Eur J Cancer. 2001 Sep;37(13):1617-23. doi: 10.1016/s0959-8049(01)00169-1.
A 2-year retrospective chart survey of 1064 patients with colorectal, breast, lung or ovarian cancer, Hodgkin's disease, or non-Hodgkin's lymphoma was conducted at 24 centres in France to determine the prevalence of anaemia (haemoglobin (Hb) levels < or = 120 g/l) and need for transfusion in patients who received non-platinum-based chemotherapy for more than three cycles or 3 months. Baseline Hb levels documented anaemia in 37.1% of patients (all tumour types). By cycle 3, the prevalence of anemia increased to 54.1% of patients and remained over 50% at cycle 4. At some time during chemotherapy 14.5% of patients were transfused. Predictive risk factors for anaemia requiring transfusion included low baseline Hb, decrease in Hb during the first month of chemotherapy, primary tumour site, prior blood transfusions and duration of chemotherapy. By early identification of patients at the highest risk of developing anaemia, interventions such as epoetin alfa can be employed to reduce or eliminate the need for transfusions.

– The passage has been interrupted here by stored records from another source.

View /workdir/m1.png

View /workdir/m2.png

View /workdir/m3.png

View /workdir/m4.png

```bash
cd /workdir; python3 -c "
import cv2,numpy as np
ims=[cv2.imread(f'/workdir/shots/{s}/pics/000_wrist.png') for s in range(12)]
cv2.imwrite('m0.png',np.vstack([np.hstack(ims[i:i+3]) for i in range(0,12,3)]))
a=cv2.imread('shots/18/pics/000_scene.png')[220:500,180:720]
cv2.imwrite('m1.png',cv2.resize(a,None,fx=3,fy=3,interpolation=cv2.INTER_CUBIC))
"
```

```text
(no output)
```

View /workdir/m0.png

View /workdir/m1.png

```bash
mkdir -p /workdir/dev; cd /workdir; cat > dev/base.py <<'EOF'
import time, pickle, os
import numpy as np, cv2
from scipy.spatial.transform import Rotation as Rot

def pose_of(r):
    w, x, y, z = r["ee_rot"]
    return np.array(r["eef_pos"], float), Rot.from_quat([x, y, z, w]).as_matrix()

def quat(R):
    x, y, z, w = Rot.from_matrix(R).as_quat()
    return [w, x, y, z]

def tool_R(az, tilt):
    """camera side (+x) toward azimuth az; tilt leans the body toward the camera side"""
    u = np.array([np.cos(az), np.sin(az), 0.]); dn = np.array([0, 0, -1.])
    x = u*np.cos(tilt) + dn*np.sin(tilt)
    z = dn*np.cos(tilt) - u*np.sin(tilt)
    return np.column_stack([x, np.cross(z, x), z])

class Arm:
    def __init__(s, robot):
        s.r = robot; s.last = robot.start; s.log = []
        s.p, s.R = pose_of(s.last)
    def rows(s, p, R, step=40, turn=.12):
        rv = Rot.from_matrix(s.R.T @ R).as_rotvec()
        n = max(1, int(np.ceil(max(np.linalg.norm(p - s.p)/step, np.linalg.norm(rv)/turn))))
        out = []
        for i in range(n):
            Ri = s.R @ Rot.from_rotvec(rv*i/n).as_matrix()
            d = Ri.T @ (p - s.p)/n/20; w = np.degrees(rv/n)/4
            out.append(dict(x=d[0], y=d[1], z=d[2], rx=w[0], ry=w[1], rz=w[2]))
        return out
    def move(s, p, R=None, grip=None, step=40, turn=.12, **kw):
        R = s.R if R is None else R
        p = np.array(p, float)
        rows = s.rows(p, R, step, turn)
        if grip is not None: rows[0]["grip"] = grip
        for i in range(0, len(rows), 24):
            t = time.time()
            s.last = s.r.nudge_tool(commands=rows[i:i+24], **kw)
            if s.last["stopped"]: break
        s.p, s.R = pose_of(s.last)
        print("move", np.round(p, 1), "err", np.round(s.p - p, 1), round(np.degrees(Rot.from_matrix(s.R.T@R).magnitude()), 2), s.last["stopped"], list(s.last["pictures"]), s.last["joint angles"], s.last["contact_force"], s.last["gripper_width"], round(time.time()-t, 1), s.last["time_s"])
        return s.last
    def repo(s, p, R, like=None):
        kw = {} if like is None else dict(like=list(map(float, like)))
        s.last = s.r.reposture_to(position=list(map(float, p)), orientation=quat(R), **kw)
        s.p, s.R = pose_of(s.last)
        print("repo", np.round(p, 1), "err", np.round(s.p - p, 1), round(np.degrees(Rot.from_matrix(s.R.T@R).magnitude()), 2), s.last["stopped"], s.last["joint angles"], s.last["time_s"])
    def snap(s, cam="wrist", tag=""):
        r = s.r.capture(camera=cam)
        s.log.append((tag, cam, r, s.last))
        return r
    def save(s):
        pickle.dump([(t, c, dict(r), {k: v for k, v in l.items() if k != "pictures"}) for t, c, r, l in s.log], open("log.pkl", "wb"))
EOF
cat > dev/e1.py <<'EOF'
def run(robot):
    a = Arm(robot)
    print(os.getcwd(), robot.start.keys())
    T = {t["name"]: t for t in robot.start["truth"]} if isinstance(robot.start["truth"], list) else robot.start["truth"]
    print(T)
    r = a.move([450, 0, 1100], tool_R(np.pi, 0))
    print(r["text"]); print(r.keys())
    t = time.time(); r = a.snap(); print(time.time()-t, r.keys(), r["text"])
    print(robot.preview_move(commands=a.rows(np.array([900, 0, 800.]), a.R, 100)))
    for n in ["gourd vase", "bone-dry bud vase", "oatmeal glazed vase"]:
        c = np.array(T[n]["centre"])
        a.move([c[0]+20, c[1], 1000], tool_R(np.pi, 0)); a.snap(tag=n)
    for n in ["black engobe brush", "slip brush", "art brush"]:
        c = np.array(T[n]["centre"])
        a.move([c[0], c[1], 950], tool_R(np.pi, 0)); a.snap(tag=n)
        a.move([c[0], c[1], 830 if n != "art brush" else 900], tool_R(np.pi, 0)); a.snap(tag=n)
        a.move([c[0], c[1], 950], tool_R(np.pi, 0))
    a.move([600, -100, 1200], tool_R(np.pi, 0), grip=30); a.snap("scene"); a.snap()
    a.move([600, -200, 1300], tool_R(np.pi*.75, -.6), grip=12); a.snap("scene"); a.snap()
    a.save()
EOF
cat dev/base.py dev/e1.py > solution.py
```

在法国的24个中心,对1064例患有结直肠癌、乳腺癌、肺癌或卵巢癌、霍奇金淋巴瘤或非霍奇金淋巴瘤的患者进行了一项为期2年的回顾性图表调查,以确定接受非铂类化疗超过三个周期或3个月的患者中贫血(血红蛋白(Hb)水平≤120 g/l)的患病率以及输血需求。基线Hb水平显示37.1%的患者(所有肿瘤类型)存在贫血。到第3周期时,贫血患病率增至54.1%的患者,在第4周期时仍超过50%。化疗期间的某个时间,14.5%的患者接受了输血。需要输血的贫血的预测风险因素包括基线Hb水平低、化疗第一个月Hb下降、原发肿瘤部位、既往输血史和化疗持续时间。通过早期识别发生贫血风险最高的患者,可以采用诸如促红细胞生成素α等干预措施来减少或消除输血需求。